Charles T. v. Jonathan Frame, Superintendent, Mt. Olive Correctional Complex
Charles T. v. Jonathan Frame, Superintendent, Mt. Olive Correctional Complex
Opinion
FILED September 24, 2024 C. CASEY FORBES, CLERK SUPREME COURT OF APPEALS STATE OF WEST VIRGINIA OF WEST VIRGINIA SUPREME COURT OF APPEALS Charles T., Petitioner Below, Petitioner v.) No. 23-336 (Fayette County CC-10-2022-C-140) Jonathan Frame, Superintendent, Mt. Olive Correctional Complex, Respondent Below, Respondent
MEMORANDUM DECISION Petitioner Charles T. appeals the final order entered by the Circuit Court of Fayette County on May 19, 2023, denying his second petition for post-conviction habeas corpus relief.1 On appeal, the petitioner claims error in the court’s denial of his ineffective assistance of habeas counsel claim, the court’s failure to appoint counsel or conduct an omnibus hearing, and the court’s failure to address newly discovered evidence. Upon our review, we determine oral argument is unnecessary and that a memorandum decision is appropriate. See W. Va. R. App. P. 21(c).

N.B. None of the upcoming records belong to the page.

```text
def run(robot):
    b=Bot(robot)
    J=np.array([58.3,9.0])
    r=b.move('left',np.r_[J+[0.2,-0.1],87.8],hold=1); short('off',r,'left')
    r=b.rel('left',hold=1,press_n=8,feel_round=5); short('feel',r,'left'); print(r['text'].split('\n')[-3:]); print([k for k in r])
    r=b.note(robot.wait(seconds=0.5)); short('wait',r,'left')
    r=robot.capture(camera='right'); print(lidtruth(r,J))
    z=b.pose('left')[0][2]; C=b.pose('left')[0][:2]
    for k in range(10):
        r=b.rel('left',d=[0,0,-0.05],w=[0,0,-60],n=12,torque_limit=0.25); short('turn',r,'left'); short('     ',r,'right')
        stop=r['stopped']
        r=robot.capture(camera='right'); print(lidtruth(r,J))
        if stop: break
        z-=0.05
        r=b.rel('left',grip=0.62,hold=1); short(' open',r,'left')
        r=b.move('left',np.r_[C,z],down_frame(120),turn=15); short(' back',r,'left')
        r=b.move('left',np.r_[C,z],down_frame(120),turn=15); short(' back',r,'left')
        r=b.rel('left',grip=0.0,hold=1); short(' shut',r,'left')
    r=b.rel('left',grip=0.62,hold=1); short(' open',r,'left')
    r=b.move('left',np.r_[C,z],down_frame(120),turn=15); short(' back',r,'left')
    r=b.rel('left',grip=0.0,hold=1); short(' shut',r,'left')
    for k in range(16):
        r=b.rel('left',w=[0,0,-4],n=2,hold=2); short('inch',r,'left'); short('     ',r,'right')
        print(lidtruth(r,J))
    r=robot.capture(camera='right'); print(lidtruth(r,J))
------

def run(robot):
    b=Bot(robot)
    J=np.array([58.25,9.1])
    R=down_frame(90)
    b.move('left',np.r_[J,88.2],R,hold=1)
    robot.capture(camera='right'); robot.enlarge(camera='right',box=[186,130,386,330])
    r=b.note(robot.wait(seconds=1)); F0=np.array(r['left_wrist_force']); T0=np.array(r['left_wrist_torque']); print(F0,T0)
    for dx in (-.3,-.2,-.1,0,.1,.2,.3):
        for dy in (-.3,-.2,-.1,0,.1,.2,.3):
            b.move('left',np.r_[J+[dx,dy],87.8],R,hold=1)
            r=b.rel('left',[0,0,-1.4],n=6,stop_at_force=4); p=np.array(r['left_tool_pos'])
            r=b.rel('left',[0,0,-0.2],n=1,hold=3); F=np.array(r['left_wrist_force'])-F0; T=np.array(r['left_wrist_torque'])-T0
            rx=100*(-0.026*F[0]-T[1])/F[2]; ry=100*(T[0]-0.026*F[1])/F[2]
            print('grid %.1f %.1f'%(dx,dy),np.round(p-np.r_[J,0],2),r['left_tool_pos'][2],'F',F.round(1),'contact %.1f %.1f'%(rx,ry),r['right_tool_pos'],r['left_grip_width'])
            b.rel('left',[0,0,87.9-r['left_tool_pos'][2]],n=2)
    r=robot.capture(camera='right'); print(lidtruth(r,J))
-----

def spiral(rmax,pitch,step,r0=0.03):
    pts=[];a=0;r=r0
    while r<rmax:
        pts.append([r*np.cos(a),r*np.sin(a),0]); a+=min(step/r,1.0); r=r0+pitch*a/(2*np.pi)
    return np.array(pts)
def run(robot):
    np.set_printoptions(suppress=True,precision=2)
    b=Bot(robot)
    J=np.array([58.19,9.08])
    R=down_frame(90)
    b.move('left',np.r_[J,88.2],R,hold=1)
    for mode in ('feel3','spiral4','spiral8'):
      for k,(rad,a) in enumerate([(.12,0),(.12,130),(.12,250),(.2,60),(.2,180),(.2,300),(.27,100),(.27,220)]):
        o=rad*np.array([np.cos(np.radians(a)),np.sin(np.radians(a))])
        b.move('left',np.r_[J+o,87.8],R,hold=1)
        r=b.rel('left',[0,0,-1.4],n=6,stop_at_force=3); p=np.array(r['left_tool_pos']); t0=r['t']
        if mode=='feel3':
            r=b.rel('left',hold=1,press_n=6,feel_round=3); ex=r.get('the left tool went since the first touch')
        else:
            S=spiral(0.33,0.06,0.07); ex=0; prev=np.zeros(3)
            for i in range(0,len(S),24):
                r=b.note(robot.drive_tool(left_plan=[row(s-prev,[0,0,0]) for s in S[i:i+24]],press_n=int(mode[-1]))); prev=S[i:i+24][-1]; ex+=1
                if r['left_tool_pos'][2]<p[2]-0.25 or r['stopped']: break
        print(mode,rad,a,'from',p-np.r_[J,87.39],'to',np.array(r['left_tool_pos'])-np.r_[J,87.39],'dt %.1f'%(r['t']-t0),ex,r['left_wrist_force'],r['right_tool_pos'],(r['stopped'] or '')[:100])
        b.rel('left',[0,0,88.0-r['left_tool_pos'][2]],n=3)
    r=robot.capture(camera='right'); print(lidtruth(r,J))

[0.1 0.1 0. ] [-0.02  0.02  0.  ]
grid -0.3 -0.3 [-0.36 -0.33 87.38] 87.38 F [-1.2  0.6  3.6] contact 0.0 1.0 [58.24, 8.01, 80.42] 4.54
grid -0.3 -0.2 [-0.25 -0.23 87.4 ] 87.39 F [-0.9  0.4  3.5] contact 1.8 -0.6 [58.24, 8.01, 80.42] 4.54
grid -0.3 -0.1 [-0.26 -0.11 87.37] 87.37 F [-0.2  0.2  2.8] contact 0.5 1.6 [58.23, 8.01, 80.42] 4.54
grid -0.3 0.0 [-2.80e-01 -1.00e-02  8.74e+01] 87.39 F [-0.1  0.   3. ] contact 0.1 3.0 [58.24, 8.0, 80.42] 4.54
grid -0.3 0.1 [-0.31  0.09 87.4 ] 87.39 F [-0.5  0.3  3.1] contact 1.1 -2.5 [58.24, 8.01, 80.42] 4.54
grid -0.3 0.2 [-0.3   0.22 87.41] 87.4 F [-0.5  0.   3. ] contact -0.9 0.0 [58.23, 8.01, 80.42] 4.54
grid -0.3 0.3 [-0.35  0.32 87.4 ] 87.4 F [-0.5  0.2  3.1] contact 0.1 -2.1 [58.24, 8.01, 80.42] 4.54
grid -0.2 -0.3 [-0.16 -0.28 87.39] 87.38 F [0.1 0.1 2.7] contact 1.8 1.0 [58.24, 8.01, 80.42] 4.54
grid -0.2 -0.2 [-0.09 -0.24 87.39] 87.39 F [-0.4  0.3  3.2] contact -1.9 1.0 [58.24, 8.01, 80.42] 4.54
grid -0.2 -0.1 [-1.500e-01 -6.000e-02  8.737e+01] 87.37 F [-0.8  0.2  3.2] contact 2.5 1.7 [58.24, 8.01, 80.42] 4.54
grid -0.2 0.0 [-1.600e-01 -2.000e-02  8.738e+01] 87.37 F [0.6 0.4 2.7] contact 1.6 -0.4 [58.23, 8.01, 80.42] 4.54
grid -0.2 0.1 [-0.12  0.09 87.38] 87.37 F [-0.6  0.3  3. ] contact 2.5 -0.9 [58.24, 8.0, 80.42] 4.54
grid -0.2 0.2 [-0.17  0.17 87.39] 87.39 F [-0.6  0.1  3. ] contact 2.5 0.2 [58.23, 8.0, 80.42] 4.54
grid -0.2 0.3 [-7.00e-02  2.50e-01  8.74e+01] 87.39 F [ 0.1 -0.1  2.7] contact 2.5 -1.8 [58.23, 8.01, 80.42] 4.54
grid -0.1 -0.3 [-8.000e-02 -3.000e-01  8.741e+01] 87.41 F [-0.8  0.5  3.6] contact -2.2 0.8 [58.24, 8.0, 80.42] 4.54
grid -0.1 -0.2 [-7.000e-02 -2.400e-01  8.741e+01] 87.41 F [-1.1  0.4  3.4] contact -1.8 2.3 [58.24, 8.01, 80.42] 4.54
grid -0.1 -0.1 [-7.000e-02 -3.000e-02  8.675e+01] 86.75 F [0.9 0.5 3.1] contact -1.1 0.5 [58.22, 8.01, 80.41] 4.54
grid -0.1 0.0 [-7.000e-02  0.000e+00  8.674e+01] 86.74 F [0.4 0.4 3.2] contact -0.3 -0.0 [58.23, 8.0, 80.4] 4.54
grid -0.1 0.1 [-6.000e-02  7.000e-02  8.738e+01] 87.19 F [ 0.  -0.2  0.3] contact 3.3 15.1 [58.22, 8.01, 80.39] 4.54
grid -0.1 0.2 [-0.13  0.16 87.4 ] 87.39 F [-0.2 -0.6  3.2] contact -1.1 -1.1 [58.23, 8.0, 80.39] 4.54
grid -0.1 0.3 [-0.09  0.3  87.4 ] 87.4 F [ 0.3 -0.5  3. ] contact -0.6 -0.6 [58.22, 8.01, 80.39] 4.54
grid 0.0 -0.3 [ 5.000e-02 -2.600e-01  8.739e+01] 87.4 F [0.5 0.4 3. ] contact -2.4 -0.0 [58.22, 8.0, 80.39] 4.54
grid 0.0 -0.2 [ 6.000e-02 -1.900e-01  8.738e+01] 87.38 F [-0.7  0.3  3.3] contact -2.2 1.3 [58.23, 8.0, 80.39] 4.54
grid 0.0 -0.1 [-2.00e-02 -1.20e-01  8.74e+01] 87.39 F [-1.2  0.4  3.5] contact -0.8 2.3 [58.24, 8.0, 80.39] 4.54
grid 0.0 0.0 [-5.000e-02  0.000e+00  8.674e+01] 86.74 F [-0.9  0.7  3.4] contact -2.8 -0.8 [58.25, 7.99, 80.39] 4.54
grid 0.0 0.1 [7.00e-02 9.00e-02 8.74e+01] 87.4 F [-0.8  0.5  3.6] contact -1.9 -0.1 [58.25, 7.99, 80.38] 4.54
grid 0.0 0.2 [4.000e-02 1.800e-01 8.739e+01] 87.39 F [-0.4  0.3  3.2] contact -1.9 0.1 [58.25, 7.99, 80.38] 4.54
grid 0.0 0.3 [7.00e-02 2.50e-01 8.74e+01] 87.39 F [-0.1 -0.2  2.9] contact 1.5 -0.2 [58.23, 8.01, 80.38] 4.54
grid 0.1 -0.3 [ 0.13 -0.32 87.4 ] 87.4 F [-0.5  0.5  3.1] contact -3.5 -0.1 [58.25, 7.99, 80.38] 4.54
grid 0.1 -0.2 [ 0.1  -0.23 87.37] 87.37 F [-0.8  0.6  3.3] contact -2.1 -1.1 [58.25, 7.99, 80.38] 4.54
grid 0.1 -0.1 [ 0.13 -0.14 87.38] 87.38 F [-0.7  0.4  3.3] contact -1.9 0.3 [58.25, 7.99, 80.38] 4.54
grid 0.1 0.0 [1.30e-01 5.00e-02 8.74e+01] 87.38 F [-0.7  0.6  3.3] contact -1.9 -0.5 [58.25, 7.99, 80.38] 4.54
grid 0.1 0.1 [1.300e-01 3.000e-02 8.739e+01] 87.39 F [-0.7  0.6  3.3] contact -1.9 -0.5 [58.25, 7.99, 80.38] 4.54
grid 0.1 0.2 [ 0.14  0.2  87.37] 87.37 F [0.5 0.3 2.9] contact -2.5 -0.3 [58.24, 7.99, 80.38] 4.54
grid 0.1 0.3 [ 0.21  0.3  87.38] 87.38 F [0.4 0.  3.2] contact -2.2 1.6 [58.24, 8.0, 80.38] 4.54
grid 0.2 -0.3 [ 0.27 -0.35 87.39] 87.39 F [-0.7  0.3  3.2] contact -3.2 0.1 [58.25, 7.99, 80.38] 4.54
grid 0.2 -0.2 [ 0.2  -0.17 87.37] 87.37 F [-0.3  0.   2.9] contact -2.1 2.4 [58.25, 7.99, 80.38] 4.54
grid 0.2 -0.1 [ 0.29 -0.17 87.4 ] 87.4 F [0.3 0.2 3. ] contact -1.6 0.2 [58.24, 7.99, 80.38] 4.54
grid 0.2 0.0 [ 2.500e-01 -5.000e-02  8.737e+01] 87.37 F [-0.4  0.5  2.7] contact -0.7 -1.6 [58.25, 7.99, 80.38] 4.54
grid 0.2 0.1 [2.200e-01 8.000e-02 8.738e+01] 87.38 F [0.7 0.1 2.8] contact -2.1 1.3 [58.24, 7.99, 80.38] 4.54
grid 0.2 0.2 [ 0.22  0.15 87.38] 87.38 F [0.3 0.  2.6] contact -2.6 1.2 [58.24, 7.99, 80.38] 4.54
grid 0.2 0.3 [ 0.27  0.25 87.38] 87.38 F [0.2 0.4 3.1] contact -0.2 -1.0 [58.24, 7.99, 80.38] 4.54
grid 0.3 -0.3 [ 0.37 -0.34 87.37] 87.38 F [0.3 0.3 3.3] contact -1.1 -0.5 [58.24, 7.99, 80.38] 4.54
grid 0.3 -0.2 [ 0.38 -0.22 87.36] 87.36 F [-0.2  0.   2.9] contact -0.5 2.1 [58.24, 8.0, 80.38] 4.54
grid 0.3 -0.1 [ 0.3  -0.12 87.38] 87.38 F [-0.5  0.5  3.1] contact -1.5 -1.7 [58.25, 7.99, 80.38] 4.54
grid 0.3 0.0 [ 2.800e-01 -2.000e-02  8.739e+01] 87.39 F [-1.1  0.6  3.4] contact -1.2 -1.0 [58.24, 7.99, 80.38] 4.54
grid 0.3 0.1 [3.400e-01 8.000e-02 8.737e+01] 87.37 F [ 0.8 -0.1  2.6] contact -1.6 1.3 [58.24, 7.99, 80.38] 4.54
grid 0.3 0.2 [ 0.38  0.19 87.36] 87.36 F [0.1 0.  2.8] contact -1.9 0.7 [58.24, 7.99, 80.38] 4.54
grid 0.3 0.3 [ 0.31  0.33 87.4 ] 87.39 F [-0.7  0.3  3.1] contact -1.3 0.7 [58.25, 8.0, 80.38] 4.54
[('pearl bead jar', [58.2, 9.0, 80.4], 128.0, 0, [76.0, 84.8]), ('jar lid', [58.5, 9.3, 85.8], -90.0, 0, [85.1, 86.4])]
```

Following a jury trial, the petitioner was convicted of thirteen counts of incest; thirteen counts of sexual abuse by a parent, guardian, or custodian; and thirteen counts of second-degree sexual assault. State v. Charles T., No. 17-0467, 2018 WL 5794870, at *1 (W. Va. Nov. 5, 2018) (memorandum decision). The petitioner’s stepdaughter, C.B., testified at trial that the petitioner forced her to have sex with him nearly every day from June 2014 to June 2015. Id. C.B. also testified that the petitioner routinely wiped his penis off with a sock after assaulting her. Id. In striking testimony, C.B.’s mother/the petitioner’s wife, S.T., testified that the petitioner’s use of a sock after sex with S.T. “was something I don’t remember him ever not doing.” Id. at *2.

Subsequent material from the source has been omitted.